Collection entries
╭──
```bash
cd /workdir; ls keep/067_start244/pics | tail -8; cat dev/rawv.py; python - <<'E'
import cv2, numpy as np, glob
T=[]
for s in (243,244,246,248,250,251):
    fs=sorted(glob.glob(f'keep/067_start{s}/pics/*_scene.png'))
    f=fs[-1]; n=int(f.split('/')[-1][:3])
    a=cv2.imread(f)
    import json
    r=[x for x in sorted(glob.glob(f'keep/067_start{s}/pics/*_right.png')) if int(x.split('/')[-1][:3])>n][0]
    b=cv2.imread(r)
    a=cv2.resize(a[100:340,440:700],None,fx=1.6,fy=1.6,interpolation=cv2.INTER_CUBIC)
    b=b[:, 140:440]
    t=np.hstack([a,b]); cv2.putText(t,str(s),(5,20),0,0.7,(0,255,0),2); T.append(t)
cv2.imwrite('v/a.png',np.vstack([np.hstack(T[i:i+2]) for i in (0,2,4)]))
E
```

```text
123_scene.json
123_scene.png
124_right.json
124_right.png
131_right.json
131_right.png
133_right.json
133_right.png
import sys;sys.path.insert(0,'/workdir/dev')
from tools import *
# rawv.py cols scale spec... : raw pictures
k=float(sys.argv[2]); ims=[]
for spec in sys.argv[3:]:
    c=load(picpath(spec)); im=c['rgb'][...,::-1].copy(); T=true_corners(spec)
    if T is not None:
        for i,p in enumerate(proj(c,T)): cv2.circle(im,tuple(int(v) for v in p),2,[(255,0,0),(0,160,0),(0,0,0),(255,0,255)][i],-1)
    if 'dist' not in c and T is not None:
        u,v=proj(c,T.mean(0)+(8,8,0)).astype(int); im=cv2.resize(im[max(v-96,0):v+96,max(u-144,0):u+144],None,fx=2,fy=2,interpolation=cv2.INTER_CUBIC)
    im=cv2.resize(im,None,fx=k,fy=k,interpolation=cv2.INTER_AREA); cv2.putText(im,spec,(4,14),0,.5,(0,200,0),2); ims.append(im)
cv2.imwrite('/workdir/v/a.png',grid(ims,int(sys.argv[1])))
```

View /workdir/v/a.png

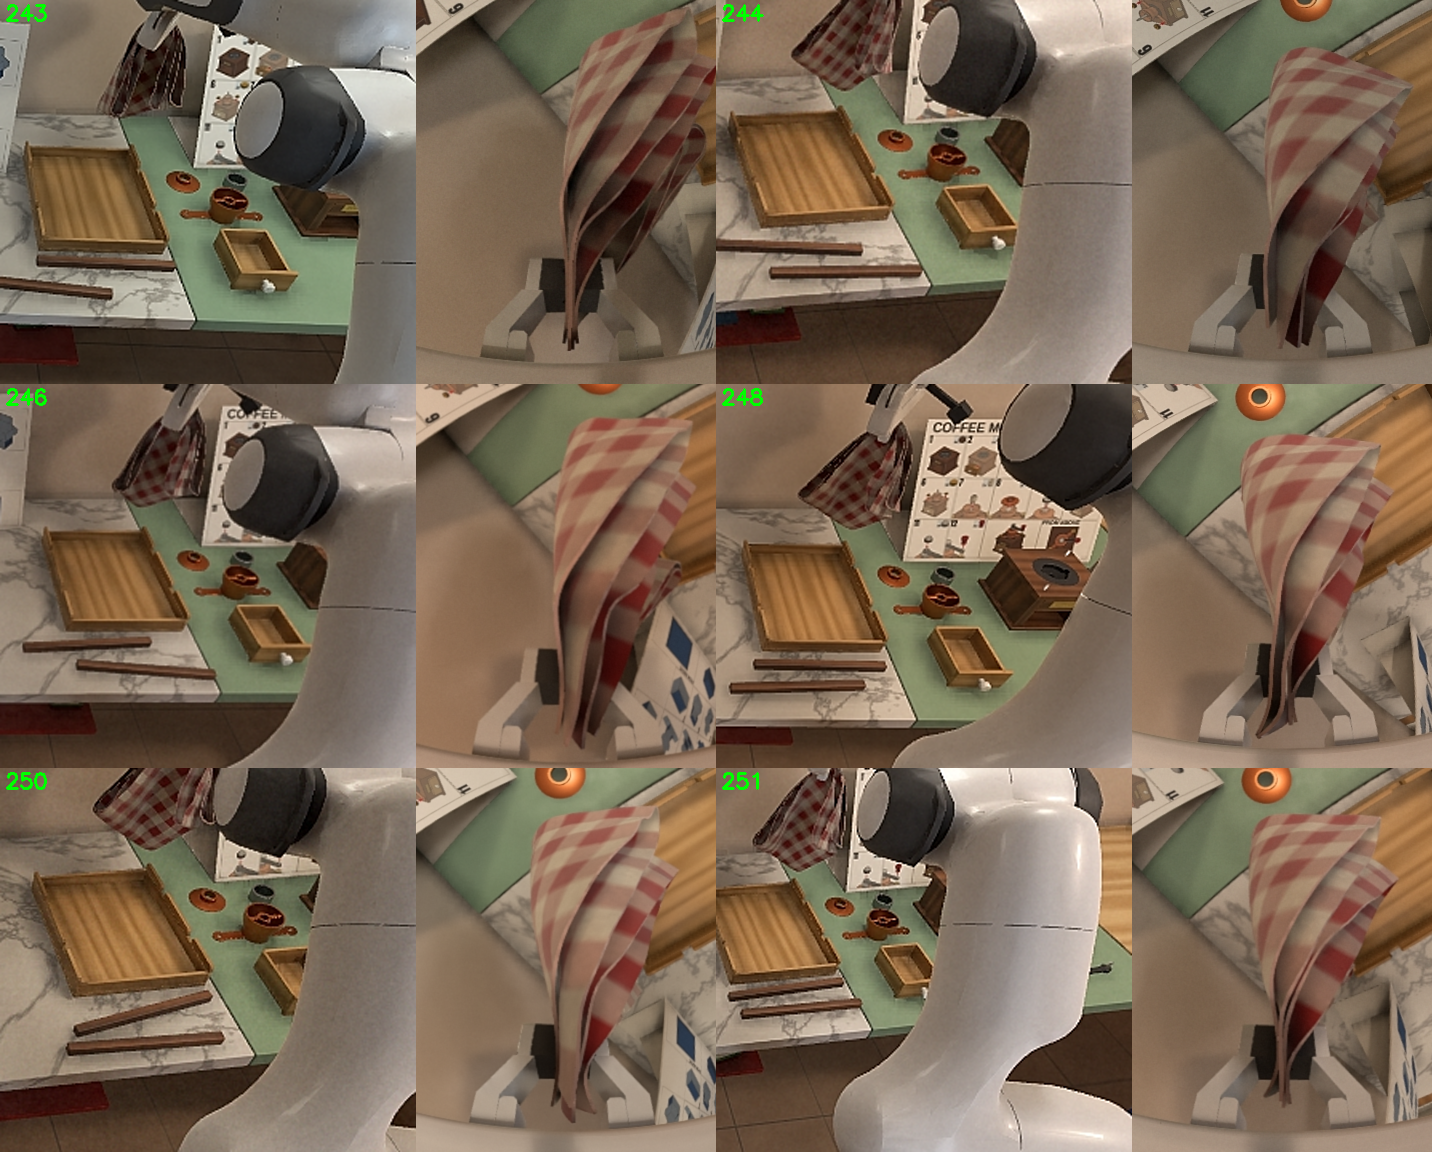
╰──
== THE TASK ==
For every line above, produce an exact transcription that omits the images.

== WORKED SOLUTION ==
```bash
cd /workdir; ls keep/067_start244/pics | tail -8; cat dev/rawv.py; python - <<'E'
import cv2, numpy as np, glob
T=[]
for s in (243,244,246,248,250,251):
    fs=sorted(glob.glob(f'keep/067_start{s}/pics/*_scene.png'))
    f=fs[-1]; n=int(f.split('/')[-1][:3])
    a=cv2.imread(f)
    import json
    r=[x for x in sorted(glob.glob(f'keep/067_start{s}/pics/*_right.png')) if int(x.split('/')[-1][:3])>n][0]
    b=cv2.imread(r)
    a=cv2.resize(a[100:340,440:700],None,fx=1.6,fy=1.6,interpolation=cv2.INTER_CUBIC)
    b=b[:, 140:440]
    t=np.hstack([a,b]); cv2.putText(t,str(s),(5,20),0,0.7,(0,255,0),2); T.append(t)
cv2.imwrite('v/a.png',np.vstack([np.hstack(T[i:i+2]) for i in (0,2,4)]))
E
```

```text
123_scene.json
123_scene.png
124_right.json
124_right.png
131_right.json
131_right.png
133_right.json
133_right.png
import sys;sys.path.insert(0,'/workdir/dev')
from tools import *
# rawv.py cols scale spec... : raw pictures
k=float(sys.argv[2]); ims=[]
for spec in sys.argv[3:]:
    c=load(picpath(spec)); im=c['rgb'][...,::-1].copy(); T=true_corners(spec)
    if T is not None:
        for i,p in enumerate(proj(c,T)): cv2.circle(im,tuple(int(v) for v in p),2,[(255,0,0),(0,160,0),(0,0,0),(255,0,255)][i],-1)
    if 'dist' not in c and T is not None:
        u,v=proj(c,T.mean(0)+(8,8,0)).astype(int); im=cv2.resize(im[max(v-96,0):v+96,max(u-144,0):u+144],None,fx=2,fy=2,interpolation=cv2.INTER_CUBIC)
    im=cv2.resize(im,None,fx=k,fy=k,interpolation=cv2.INTER_AREA); cv2.putText(im,spec,(4,14),0,.5,(0,200,0),2); ims.append(im)
cv2.imwrite('/workdir/v/a.png',grid(ims,int(sys.argv[1])))
```

View /workdir/v/a.png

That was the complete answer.